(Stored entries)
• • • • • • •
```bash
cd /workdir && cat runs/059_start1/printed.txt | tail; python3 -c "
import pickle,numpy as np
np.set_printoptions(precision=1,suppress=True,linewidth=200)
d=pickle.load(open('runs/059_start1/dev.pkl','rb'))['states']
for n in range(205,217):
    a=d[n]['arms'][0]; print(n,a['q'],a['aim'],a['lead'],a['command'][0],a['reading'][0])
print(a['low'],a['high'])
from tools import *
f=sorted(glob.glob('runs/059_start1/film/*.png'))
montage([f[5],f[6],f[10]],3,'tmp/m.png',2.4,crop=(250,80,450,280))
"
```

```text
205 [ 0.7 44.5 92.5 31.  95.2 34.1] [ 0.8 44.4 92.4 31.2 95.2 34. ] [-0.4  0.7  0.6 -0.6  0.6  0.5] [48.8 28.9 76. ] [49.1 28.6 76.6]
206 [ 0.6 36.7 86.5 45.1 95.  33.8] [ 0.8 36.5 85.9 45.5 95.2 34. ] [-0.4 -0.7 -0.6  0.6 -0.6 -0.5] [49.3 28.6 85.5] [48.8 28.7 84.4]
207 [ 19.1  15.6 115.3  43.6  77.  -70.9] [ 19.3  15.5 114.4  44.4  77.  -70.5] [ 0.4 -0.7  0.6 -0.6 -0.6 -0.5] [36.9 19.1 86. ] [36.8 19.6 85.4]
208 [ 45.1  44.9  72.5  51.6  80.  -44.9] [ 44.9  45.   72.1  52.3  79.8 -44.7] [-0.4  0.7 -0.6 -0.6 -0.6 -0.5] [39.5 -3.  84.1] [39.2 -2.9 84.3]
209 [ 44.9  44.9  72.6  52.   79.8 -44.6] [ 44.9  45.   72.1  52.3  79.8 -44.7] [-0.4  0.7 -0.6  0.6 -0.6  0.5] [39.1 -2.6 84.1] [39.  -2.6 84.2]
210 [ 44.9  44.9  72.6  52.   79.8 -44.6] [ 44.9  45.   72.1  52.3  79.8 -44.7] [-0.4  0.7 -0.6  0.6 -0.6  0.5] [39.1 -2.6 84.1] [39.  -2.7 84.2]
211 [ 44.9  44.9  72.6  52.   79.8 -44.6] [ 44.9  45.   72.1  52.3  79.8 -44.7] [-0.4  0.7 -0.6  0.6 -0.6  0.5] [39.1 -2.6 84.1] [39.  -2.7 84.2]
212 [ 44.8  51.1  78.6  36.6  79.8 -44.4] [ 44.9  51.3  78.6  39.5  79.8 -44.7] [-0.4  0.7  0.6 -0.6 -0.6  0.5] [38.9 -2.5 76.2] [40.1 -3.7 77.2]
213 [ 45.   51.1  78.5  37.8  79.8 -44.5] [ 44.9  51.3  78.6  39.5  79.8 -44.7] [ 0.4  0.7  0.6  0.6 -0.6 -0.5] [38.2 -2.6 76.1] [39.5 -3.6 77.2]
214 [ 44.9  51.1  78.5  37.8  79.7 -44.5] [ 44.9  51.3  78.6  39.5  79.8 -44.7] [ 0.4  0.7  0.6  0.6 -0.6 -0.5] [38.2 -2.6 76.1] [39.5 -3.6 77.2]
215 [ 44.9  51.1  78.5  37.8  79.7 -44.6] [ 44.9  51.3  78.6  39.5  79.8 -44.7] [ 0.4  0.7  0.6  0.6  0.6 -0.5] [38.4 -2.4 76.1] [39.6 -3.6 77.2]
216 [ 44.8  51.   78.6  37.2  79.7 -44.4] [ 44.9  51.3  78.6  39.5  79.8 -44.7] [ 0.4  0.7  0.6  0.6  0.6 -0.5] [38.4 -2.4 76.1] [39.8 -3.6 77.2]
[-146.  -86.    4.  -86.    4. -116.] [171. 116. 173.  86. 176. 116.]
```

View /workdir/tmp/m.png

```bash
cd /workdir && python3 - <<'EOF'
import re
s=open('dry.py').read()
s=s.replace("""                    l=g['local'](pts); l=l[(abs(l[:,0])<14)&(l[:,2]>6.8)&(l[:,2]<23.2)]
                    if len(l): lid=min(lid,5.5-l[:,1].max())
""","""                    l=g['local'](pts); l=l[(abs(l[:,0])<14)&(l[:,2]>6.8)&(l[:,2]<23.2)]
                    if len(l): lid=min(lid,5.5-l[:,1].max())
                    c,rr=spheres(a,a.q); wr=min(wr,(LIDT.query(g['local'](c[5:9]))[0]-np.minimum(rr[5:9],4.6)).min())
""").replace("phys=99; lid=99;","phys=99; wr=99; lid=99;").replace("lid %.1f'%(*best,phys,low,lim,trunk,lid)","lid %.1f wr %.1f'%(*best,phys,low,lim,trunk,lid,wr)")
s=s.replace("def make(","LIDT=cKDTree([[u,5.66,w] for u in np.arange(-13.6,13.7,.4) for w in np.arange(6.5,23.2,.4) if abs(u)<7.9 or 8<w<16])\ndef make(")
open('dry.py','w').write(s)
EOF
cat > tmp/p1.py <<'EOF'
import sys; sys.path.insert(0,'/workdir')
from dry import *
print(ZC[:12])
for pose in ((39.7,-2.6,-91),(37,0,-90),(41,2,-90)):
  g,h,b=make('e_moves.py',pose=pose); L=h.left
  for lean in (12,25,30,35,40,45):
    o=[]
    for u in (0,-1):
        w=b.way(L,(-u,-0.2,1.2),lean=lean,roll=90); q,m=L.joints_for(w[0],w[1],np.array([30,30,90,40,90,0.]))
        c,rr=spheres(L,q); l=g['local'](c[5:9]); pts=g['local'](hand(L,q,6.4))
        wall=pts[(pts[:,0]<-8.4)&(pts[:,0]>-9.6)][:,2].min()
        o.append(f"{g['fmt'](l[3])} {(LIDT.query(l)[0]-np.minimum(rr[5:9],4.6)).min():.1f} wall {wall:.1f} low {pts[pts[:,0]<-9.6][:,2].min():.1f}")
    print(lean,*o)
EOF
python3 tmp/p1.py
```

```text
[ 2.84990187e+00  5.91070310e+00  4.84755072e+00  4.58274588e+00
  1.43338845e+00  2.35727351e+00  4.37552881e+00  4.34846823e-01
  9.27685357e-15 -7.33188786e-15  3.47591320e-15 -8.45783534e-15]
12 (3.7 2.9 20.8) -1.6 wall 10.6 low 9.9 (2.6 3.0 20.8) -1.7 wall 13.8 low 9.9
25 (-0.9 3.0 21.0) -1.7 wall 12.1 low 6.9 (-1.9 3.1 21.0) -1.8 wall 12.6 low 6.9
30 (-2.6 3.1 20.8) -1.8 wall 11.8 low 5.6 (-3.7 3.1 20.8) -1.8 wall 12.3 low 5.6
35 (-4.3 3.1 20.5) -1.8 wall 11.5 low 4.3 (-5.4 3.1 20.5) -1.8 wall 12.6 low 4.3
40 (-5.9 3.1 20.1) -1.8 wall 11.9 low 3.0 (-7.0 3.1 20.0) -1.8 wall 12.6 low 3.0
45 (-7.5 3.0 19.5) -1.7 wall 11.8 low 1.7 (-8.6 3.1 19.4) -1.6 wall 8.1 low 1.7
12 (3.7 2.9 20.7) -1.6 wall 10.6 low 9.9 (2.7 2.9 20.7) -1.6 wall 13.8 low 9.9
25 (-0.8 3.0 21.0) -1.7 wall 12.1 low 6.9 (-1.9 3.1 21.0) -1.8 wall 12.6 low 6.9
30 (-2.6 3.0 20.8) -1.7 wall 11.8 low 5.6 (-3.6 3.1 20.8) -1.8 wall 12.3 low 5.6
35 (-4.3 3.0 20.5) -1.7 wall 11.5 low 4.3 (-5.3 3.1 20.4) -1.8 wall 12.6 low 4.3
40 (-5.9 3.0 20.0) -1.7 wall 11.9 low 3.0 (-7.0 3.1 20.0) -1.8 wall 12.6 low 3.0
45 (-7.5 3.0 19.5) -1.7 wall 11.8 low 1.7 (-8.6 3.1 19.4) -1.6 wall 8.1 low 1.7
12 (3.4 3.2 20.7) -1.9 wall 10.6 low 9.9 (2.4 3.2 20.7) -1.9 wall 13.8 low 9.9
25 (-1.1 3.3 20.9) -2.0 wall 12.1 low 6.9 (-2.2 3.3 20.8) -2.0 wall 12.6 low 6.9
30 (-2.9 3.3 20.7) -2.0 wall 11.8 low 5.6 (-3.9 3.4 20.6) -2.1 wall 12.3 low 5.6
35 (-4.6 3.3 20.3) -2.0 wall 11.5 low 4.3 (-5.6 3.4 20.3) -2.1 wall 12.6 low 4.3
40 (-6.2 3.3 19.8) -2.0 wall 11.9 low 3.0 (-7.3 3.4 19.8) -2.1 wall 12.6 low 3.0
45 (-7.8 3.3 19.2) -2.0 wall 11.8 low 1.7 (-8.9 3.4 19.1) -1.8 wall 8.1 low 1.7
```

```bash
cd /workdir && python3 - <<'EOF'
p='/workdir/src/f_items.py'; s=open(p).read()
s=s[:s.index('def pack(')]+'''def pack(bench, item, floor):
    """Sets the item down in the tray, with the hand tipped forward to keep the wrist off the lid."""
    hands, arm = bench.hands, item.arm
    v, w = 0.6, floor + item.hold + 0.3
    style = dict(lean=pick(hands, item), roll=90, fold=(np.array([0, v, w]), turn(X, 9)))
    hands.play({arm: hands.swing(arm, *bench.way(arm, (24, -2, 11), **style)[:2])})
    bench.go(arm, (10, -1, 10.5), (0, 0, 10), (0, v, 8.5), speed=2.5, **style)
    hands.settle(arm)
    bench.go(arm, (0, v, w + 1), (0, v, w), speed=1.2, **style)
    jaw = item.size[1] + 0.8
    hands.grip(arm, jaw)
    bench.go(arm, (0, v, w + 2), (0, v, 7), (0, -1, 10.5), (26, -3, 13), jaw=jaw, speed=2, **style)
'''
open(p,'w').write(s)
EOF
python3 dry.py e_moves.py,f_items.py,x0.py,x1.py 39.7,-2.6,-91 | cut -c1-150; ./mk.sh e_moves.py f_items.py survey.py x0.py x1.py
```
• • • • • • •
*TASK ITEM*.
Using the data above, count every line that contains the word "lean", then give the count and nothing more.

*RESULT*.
4